Given these ps71 coordinates:
x = [-1063266 -970737 -1215679 -1180454 -935503 -909082 -1012026 -1063266]; y = [-431445 -601644 -1057500 -1076443 -620578 -634782 -826374 -431445]; plot(x,y,'w.') text(x(1:7),y(1:7),num2str((1:7)'),... 'horiz','center','vert','middle',... 'fontsize',20,'fontweight','bold') hold on box off axis equal xlabel 'easting (m)' ylabel 'northing (m)'
Make waypoints 3 & 4 270 degree turns, begin a 180 degree turn at waypoint 5, and do another big loopy turn at waypoint 7. Note: even though the big loopy turn at waypoint 7 is more than a 170 degree turn, we still call it a 270.
turns = [0 0 270 270 180 0 270 0]; [xi,yi] = fopturns(x,y,turns); plot(xi,yi,'b.')
Zoom in on those 270 turns:
axis([-1236553 -1165209 -1098079 -1041809])
Zoom in on the 180 turn starting at waypoing 5:
axis([-950659 -899969 -645979 -605999])
As a fun exercise to try at home, repeat Example 1 with these types of turns:
turns = [0 270 270 270 270 270 270 0]; turns = [0 0 0 0 0 0 0 0]; turns = [0 0 180 0 180 0 0 0];
For a quick check of total flight distance use fopturns without writing any output variables.

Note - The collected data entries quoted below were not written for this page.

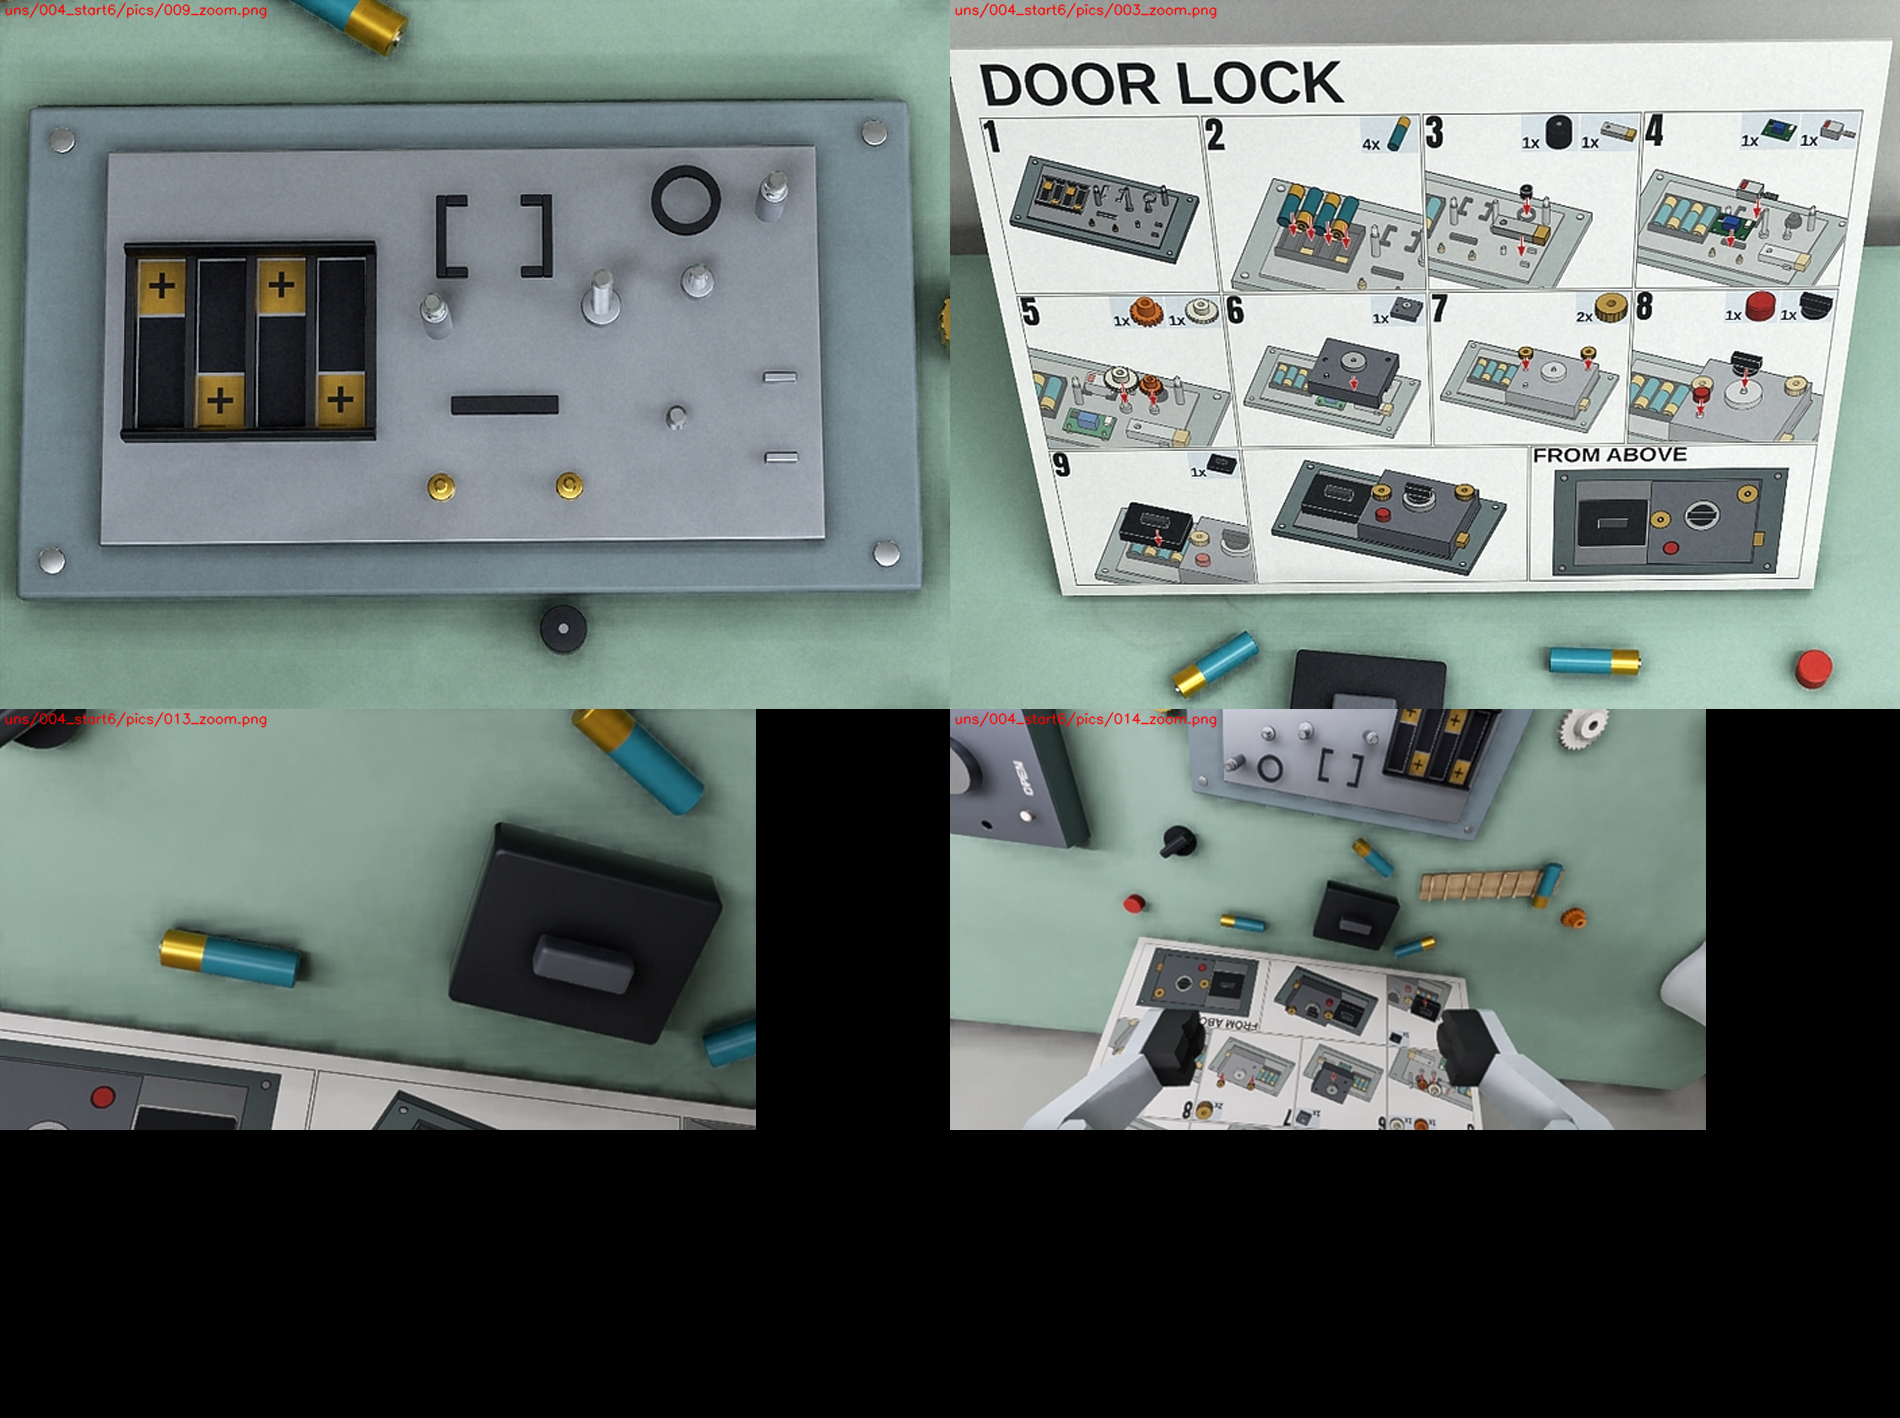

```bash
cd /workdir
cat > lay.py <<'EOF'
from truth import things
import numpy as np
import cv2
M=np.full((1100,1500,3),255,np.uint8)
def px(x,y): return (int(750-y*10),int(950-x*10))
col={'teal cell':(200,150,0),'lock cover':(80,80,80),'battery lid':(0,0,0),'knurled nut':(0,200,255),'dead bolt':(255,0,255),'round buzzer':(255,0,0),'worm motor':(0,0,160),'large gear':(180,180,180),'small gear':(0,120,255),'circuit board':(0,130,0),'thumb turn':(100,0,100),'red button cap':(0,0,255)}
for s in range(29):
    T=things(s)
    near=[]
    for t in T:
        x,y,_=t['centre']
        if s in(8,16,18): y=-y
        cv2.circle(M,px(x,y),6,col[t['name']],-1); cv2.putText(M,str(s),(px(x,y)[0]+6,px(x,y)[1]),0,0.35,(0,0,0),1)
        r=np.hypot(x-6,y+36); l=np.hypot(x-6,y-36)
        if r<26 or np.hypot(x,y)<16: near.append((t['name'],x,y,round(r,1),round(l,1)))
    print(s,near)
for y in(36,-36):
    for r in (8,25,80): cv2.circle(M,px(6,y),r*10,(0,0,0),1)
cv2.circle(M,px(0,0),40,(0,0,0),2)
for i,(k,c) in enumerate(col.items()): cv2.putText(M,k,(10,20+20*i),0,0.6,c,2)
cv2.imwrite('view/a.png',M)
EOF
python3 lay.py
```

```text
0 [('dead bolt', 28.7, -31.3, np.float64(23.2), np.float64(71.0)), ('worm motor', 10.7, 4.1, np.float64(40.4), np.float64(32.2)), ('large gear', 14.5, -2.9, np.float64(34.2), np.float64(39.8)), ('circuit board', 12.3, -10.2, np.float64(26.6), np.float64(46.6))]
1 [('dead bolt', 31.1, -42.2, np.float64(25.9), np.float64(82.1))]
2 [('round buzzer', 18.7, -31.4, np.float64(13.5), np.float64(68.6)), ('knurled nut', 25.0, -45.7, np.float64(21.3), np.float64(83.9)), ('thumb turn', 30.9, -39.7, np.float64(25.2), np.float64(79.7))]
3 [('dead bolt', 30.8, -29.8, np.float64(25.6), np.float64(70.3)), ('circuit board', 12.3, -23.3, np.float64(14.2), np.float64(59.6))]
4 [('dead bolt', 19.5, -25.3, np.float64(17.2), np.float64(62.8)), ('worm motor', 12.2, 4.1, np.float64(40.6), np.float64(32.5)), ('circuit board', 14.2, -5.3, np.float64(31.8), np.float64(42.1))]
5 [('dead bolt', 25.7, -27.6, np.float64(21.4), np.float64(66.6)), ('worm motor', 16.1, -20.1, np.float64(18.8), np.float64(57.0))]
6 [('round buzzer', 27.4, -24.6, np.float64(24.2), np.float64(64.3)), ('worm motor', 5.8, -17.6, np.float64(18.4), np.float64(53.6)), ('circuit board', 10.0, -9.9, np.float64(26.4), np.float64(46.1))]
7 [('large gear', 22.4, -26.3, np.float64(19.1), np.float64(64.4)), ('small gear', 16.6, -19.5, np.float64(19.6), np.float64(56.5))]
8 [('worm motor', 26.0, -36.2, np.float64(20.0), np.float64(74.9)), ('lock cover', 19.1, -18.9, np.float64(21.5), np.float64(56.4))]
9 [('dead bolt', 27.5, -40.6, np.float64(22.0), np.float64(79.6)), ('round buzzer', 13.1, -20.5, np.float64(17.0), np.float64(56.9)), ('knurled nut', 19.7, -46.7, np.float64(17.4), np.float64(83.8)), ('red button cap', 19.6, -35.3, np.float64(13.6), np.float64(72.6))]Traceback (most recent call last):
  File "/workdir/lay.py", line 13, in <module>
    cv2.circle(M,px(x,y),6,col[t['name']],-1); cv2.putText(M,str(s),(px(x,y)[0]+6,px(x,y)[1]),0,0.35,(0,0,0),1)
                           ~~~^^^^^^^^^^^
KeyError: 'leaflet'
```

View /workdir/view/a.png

For example, calculate the straight-line distance for the waypoints from Example 1:
Total flight distance: 1914 km (1034 nmi).
How much extra flight distance will a couple of 270 turns add?
fopturns(x,y,[0 0 270 270 0 0 0 0])
Total flight distance: 1982 km (1070 nmi).
Looks like those two turns add about 68 km to the flight assuming the default 5 km turning radius.
Exercising all the options here. We'll use the same waypoints as in Example 1, but we'll enter them as decimal degrees. We'll specify an aircraft turning radius of 8.5 km and get coordinates every 200 m along track.
[lat,lon] = ps2ll(x,y); turns = [0 0 180 0 180 0 270 0];
Plot the straight-line track in geo coordinates:
figure modismoa(mean(lat),mean(lon),900,'inset','northwest','contrast','vlc') plotm(lat,lon,'color',[.58 .82 .99])
Calculate the path with turns and plot:
[lati,loni,d,dwp] = fopturns(lat,lon,turns,'radius',8500,'spacing',200); plotm(lati,loni,'g','linewidth',1)
Now create an elevation profile. Start by geting Bedmap2 surface elevations along track:
z = bedmap2_interp(lati,loni,'surface');
Plot elevation as a function of distance along the flight path:
figure plot(d/1000,z,'linewidth',2) xlabel 'distance along flight (km)' ylabel 'surface elevation (m)' box off; hold on; axis([-100 2100 800 2500])
zwp = 2300*ones(length(dwp),1); plot(dwp(:,2)/1000,zwp,'k+') text(dwp(:,2)/1000,zwp,num2str(dwp(:,1)),'vert','bottom','horiz','center')
Note: Waypoint 7 is passed twice--once going into the 270 turn and once coming out.
Chad A. Greene wrote the fopturns function and supporting documentation in November 2015.